Three things to like about the conference so far…
1) Bix, the restaurant we ate at last night with our friends from Allegiance Health and BrandActive. A jazzy supper club with an entrance tucked down an alley somewhere in downtown San Francisco, the food was excellent and the speak-easy ambiance perfect. I am the furthest thing from a food critic, but the Ceviche was unbelievable.

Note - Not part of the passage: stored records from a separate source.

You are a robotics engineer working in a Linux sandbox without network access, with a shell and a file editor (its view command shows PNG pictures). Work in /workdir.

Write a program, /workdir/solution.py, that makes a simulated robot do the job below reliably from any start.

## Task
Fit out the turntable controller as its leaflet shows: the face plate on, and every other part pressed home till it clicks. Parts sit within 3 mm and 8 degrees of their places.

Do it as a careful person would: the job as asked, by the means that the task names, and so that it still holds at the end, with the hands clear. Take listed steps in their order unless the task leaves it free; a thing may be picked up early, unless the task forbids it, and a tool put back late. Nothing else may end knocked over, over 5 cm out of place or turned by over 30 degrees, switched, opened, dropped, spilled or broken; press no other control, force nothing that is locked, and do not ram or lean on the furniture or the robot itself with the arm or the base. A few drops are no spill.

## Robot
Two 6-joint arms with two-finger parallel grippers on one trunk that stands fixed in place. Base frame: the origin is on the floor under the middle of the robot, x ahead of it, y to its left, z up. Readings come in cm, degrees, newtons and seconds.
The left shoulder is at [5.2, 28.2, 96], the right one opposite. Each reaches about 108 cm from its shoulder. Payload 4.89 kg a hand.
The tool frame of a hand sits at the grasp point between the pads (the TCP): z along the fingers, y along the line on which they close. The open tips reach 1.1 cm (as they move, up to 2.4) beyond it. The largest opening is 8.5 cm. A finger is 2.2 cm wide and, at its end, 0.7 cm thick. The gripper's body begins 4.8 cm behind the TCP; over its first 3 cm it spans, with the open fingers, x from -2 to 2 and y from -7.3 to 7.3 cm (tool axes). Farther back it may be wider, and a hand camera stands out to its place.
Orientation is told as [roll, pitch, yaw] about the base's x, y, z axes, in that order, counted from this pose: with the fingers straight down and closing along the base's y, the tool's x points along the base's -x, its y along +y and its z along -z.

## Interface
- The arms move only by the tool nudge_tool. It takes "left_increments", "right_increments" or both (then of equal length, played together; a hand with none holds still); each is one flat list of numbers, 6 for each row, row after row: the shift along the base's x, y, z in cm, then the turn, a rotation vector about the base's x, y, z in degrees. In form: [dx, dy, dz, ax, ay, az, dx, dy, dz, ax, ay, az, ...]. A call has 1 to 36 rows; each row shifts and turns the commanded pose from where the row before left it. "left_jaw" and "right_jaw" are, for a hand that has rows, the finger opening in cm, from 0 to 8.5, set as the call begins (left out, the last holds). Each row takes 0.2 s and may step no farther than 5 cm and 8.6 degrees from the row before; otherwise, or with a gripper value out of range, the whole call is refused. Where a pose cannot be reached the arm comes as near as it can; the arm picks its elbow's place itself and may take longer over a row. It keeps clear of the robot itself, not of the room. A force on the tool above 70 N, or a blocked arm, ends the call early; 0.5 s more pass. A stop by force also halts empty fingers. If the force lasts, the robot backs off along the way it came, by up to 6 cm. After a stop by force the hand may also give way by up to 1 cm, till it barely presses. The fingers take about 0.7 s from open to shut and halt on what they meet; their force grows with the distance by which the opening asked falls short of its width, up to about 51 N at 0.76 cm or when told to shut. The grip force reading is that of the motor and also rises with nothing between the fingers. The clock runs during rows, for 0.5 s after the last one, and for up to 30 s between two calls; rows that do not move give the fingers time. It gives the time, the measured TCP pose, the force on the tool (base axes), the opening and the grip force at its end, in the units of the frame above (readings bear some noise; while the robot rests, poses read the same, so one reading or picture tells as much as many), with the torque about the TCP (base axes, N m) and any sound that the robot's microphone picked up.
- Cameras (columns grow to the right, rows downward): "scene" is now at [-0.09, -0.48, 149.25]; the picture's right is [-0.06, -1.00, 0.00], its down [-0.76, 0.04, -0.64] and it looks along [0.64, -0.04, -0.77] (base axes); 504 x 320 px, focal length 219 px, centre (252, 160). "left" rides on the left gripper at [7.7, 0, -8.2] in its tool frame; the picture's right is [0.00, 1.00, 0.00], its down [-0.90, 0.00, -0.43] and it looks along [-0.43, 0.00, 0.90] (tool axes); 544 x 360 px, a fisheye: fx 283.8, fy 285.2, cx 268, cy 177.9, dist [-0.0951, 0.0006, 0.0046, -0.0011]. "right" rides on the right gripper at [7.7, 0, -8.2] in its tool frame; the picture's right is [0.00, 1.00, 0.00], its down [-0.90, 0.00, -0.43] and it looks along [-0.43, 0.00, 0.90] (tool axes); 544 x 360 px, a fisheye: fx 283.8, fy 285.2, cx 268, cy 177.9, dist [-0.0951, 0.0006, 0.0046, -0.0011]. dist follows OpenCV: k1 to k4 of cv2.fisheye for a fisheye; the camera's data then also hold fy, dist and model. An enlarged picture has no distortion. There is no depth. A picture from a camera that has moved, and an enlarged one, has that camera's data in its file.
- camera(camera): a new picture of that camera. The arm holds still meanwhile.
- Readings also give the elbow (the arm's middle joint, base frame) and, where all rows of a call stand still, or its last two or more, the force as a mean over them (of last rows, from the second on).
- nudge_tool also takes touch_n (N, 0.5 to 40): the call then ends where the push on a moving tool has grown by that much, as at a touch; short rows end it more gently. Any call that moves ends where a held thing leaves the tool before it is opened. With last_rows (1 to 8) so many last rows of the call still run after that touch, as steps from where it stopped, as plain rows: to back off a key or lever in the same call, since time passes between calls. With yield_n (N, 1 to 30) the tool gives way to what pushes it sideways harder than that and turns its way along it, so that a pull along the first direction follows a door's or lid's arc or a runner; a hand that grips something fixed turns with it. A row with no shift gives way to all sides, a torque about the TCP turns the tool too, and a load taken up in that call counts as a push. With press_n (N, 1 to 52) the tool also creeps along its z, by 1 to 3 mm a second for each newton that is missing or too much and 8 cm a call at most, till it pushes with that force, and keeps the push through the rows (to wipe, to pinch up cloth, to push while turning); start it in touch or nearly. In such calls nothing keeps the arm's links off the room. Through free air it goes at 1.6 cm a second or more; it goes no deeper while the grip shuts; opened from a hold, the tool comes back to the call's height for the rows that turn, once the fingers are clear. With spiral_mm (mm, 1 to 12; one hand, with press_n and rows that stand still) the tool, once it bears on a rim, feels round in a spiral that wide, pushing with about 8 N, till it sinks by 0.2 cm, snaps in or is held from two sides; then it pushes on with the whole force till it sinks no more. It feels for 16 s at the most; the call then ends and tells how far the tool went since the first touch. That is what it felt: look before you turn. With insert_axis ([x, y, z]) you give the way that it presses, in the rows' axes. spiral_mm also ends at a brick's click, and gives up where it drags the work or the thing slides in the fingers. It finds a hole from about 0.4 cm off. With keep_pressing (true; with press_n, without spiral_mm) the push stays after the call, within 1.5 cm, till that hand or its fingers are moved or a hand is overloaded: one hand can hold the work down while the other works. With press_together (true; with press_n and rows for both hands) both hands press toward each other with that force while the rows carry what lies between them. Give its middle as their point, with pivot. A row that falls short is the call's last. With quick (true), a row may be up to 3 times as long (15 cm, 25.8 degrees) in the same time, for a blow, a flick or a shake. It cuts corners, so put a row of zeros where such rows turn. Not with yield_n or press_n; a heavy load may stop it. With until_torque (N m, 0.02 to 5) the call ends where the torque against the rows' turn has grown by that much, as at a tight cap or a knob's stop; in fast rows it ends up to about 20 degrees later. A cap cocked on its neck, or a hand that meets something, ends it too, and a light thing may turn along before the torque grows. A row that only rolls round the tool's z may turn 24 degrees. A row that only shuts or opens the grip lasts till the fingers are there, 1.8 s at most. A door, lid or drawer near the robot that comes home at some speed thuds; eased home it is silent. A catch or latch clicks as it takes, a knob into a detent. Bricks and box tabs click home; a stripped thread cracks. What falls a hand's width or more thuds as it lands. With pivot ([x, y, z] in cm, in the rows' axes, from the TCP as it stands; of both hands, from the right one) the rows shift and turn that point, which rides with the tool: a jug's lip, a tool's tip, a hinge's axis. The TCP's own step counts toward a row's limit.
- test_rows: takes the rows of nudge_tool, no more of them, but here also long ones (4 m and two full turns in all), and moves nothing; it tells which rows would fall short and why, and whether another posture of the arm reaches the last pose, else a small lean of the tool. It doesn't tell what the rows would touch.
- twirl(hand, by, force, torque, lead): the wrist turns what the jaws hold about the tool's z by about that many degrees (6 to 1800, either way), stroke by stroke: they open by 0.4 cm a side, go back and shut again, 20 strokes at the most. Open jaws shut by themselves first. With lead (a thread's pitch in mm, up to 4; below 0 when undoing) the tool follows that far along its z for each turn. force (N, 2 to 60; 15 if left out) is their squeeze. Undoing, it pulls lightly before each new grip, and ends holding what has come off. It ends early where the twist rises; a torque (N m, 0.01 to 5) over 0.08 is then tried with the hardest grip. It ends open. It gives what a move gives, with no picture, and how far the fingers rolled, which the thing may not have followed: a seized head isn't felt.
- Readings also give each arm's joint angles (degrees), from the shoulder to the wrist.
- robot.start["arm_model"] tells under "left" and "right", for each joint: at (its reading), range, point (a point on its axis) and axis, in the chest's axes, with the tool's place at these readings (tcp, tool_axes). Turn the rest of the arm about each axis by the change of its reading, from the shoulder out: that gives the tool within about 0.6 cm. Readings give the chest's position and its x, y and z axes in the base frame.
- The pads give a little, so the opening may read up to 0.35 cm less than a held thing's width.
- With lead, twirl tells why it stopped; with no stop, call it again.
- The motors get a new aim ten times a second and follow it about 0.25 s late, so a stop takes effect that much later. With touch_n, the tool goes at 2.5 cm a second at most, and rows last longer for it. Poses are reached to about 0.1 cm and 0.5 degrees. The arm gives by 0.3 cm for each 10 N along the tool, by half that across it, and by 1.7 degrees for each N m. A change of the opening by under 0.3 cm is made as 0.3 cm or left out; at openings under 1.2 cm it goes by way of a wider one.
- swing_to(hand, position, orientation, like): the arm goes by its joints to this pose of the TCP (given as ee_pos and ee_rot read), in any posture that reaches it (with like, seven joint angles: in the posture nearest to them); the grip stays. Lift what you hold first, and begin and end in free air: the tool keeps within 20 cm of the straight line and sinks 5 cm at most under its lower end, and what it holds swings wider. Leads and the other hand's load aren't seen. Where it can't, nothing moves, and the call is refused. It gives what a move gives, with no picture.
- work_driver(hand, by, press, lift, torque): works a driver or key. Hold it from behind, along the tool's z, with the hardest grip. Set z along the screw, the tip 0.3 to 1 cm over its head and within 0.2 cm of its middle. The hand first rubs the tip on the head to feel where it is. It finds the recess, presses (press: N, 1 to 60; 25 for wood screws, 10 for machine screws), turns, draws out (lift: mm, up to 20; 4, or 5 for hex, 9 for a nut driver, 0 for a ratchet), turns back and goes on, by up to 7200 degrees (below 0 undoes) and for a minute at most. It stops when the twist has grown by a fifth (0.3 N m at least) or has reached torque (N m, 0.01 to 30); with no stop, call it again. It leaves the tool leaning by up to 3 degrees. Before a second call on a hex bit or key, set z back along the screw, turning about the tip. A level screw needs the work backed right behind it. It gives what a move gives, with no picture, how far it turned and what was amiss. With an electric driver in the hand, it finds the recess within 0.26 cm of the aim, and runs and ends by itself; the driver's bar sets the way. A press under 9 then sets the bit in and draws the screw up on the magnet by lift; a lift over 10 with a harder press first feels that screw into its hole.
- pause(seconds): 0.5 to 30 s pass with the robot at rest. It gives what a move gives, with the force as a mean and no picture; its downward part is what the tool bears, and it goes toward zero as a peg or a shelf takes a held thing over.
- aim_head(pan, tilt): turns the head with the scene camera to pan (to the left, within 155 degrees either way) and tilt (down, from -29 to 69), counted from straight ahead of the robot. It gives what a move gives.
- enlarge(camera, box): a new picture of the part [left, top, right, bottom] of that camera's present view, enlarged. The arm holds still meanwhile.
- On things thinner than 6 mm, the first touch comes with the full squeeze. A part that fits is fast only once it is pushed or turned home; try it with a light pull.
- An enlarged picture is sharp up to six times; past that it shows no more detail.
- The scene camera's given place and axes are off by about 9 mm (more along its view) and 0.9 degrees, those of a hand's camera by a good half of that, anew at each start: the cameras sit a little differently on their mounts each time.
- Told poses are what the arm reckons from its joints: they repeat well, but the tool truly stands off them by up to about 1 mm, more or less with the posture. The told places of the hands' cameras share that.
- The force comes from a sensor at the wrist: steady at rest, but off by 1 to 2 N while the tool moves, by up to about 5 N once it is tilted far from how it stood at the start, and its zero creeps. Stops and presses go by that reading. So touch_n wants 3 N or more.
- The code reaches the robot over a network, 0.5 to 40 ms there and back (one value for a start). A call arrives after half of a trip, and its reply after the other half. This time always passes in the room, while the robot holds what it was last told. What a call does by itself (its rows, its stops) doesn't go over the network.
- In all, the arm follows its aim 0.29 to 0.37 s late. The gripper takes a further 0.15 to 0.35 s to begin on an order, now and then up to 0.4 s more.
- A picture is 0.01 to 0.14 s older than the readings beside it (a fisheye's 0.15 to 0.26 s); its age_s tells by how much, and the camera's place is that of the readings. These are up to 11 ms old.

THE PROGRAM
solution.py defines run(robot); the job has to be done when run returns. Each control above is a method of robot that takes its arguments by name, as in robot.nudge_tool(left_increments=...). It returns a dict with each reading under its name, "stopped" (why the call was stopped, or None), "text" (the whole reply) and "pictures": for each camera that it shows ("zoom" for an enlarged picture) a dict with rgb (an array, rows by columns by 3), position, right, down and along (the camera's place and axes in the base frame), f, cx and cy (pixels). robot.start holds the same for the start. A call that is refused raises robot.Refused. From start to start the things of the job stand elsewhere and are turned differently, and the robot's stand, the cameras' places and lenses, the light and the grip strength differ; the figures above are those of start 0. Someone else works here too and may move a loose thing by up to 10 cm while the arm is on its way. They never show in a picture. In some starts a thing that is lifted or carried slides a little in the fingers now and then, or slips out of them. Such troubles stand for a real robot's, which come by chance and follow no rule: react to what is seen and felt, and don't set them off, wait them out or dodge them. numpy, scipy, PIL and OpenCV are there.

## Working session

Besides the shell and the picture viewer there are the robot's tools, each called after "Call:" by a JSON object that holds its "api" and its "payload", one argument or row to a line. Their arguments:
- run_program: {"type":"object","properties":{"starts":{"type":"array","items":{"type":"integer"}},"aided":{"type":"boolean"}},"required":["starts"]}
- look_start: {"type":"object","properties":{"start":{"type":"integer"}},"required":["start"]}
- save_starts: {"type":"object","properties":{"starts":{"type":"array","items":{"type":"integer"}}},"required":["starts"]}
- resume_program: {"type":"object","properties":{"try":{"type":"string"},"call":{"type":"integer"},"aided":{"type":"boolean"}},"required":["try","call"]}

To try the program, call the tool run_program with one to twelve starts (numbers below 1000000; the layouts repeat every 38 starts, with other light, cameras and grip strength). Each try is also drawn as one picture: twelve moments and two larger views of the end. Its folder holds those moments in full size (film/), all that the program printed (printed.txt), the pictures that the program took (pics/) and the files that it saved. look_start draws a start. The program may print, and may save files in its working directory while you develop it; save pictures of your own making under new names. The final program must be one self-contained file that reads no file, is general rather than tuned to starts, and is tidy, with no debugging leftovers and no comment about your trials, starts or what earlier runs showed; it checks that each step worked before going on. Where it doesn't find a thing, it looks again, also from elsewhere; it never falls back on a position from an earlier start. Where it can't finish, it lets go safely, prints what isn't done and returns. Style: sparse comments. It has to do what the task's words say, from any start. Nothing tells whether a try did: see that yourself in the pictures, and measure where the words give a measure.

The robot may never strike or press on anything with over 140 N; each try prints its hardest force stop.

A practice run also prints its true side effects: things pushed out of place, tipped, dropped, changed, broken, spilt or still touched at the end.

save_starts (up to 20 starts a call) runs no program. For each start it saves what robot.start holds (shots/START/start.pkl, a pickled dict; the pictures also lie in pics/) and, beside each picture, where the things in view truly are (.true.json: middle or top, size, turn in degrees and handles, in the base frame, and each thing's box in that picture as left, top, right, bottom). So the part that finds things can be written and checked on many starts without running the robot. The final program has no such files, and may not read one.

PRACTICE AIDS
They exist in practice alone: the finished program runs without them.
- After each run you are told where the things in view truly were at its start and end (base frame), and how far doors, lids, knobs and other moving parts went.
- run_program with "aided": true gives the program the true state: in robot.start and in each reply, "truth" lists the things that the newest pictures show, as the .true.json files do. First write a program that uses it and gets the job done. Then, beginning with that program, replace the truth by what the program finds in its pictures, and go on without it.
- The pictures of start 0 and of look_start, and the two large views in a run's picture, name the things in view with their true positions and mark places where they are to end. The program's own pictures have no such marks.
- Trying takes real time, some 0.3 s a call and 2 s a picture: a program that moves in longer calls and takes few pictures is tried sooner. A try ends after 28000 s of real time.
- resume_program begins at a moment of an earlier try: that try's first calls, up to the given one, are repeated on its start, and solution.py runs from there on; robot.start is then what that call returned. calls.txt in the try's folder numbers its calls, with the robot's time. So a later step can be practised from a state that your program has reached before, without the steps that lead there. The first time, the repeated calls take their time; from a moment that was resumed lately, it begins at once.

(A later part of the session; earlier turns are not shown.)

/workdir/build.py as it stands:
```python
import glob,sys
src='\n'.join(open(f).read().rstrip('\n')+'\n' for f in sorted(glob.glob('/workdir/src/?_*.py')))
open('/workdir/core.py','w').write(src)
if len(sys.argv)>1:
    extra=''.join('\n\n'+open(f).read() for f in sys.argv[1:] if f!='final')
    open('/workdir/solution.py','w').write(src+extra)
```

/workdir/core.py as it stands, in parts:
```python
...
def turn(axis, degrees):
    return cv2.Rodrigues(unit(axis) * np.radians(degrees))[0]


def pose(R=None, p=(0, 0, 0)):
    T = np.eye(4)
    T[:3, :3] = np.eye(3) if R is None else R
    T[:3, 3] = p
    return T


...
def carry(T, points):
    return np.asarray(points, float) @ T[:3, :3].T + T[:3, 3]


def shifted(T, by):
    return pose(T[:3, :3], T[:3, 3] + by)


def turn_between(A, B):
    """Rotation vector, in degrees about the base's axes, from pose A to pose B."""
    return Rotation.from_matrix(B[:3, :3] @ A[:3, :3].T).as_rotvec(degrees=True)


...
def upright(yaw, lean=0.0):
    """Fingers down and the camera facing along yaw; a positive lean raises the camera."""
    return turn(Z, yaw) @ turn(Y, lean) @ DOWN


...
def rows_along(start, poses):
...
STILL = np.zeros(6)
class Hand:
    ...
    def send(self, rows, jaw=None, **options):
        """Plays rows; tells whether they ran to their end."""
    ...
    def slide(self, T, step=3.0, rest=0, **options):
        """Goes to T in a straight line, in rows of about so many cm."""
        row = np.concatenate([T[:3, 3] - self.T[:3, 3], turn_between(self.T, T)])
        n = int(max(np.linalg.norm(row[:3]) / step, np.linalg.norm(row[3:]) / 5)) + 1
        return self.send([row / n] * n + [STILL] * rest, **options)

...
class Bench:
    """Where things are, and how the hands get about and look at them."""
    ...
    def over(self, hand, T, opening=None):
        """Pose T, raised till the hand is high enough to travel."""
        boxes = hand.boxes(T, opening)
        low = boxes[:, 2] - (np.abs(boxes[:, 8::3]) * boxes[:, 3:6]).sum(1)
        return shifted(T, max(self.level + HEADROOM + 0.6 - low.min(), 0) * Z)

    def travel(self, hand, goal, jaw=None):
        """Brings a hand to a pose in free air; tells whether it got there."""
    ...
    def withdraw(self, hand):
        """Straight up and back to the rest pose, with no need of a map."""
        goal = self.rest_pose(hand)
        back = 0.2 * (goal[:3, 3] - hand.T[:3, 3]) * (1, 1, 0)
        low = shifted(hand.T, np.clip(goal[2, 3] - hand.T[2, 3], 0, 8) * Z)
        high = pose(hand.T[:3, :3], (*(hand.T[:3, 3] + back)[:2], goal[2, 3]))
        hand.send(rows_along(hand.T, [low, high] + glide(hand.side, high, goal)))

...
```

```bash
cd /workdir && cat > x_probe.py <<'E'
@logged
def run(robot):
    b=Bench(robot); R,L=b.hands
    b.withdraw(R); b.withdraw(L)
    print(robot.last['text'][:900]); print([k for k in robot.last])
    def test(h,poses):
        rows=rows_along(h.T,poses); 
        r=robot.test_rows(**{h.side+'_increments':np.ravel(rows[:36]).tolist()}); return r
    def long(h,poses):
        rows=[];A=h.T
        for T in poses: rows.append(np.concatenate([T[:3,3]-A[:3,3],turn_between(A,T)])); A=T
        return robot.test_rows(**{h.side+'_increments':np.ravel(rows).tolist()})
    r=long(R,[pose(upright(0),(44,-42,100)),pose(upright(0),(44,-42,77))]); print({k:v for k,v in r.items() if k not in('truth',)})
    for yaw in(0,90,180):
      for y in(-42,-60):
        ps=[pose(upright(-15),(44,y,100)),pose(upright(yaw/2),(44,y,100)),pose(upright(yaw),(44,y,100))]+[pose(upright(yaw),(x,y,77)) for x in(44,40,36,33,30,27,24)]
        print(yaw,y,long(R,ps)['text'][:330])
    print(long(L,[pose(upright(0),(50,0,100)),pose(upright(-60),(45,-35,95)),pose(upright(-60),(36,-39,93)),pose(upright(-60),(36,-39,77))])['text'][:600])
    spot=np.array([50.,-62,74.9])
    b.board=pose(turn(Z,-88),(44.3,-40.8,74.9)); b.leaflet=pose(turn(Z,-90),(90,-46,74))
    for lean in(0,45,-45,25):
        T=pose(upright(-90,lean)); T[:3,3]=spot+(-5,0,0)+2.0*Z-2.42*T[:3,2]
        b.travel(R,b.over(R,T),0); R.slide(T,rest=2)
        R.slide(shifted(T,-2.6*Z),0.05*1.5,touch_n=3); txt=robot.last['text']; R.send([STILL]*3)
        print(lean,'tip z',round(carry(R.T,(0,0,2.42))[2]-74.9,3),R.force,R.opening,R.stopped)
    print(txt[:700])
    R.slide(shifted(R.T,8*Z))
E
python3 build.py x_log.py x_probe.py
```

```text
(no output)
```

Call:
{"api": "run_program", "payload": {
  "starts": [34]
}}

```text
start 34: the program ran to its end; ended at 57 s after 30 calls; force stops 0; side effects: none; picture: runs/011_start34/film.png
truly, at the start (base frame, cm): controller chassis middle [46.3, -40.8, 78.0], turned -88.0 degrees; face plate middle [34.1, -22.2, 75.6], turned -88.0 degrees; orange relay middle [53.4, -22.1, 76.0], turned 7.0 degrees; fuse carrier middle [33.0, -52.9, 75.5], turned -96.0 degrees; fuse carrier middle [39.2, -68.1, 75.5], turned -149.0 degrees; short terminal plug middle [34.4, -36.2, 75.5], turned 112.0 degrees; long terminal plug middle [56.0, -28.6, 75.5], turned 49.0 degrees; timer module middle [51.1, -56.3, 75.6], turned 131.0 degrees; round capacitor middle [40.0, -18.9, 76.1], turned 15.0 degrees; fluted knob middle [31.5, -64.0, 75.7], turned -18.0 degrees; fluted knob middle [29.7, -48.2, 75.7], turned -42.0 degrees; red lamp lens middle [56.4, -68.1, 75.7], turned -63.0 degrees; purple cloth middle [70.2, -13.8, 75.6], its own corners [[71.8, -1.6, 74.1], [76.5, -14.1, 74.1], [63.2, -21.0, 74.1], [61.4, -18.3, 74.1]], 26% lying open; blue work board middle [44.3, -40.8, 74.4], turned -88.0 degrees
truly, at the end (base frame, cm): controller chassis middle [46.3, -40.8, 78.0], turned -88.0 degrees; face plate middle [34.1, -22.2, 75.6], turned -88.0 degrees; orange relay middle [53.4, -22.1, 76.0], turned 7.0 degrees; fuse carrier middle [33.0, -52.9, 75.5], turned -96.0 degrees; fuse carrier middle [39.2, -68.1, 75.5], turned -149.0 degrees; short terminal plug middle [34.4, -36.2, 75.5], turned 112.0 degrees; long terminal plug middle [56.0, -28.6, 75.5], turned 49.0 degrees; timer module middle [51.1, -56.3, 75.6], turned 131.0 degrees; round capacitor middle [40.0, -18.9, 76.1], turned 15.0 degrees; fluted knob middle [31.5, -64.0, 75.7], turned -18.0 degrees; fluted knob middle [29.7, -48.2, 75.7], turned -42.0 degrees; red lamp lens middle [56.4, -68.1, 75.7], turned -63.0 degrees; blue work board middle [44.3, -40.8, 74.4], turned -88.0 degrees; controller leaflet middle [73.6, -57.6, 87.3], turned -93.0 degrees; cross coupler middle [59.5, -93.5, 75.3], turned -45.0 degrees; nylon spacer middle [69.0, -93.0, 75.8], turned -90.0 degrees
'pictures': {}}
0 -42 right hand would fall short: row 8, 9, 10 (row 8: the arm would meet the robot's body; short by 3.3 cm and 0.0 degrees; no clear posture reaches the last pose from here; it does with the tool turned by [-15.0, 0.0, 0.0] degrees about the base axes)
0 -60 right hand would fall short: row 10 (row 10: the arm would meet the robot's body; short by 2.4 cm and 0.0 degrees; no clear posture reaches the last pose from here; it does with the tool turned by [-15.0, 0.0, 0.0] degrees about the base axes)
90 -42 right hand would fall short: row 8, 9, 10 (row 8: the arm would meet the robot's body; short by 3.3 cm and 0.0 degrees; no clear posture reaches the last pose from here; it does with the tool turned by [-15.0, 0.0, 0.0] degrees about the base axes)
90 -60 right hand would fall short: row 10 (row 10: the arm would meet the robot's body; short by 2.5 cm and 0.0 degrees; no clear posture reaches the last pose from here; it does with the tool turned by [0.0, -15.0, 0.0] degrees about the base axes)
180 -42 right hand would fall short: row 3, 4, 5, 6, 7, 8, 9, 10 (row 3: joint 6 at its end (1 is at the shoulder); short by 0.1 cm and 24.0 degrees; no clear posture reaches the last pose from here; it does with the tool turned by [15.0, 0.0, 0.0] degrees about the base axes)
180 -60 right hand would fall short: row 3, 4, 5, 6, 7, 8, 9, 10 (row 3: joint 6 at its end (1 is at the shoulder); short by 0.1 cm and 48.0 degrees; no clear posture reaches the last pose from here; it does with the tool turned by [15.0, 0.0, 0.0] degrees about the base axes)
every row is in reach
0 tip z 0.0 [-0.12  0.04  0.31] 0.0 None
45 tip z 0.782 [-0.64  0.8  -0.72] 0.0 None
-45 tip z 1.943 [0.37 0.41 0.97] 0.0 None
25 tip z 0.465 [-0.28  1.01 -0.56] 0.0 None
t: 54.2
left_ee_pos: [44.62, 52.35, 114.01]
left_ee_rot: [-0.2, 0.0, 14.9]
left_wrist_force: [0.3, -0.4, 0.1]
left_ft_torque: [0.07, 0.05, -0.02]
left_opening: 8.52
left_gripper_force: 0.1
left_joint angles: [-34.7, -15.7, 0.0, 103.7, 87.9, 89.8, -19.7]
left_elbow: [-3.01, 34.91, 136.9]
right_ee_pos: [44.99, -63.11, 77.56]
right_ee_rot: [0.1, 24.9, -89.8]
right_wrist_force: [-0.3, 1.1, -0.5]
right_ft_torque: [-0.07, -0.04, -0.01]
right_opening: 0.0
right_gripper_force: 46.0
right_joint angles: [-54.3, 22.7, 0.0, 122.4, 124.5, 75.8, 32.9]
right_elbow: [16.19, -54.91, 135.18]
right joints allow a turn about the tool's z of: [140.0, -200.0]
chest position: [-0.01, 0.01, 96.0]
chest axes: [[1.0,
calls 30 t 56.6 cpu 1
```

2) Free CRM. Yes, that’s right, a free Customer Relationship Management solution. Sounds like a gimmick, right? Offered by some folks I have deep respect for at Reach 3 out of Madison, WI, “CRM Launch” allows healthcare marketers to leverage the company’s proprietary healthcare segmentation models and communication technologies to implement CRM (the catch, if you want to call it that, is that resulting marcom tools such as direct mail, must flow through their offering). I’m not shilling for the product – I actually have no idea how it works or how well it works. I just love the concept. CRM, like brand building or call centers, is an example of the more sophisticated approaches our industry needs to embrace. Providing healthcare marketers who otherwise can’t afford full CRM systems or can’t convince others of the value of such a system with this option is a great way to help the industry along. Assuming the service is as robust as it seems, now there literally is no reason not to employ this critical strategy.
3) Web 2.0 is a bad, bad thing. Not my words, but those of author Andrew Keen, a Silicon Valley entrepreneur and author of The Cult of the Amateur: How Today’s Internet is Killing Our Culture (read his blog for more). Keen was the keynote speaker this morning, and offered some fairly radical opinions on how Web 2.0 offerings such as Google, YouTube, Wikipedia and the blogosphere have led to the false belief that just because everyone can contribute, we all have equally valuable things to say. (Sounds eerily similar to the desktop publishing revolution that ushered in the misconception that just because you had an Apple computer with Quark Express, you were qualified to be a designer). This “democratization” of the Internet serves to remove all the filters for what’s true, what’s accurate, what’s smart, and what’s expert. He stresses that in fact, most people are not qualified to speak on most topics (a perusal of the comments section on most any web-based newspaper article seems to verify this point). He points to the “empowered patient” as an example of this, with her printed wikipedia pages and pharma ads, trying to dictate to a physician (who has spent years in school and practice) on what’s best for them clinically.
His advice? Don’t give in, don’t allow the masses to generate content they’re not qualified to generate, given they aren’t filtered, edited, or experts. Whether you agree or not with this rant against the democratization of the Internet that is Web 2.0, Keen definitely provides some points to ponder. (Like, where does this blog sit given that contention? hmmmmm.)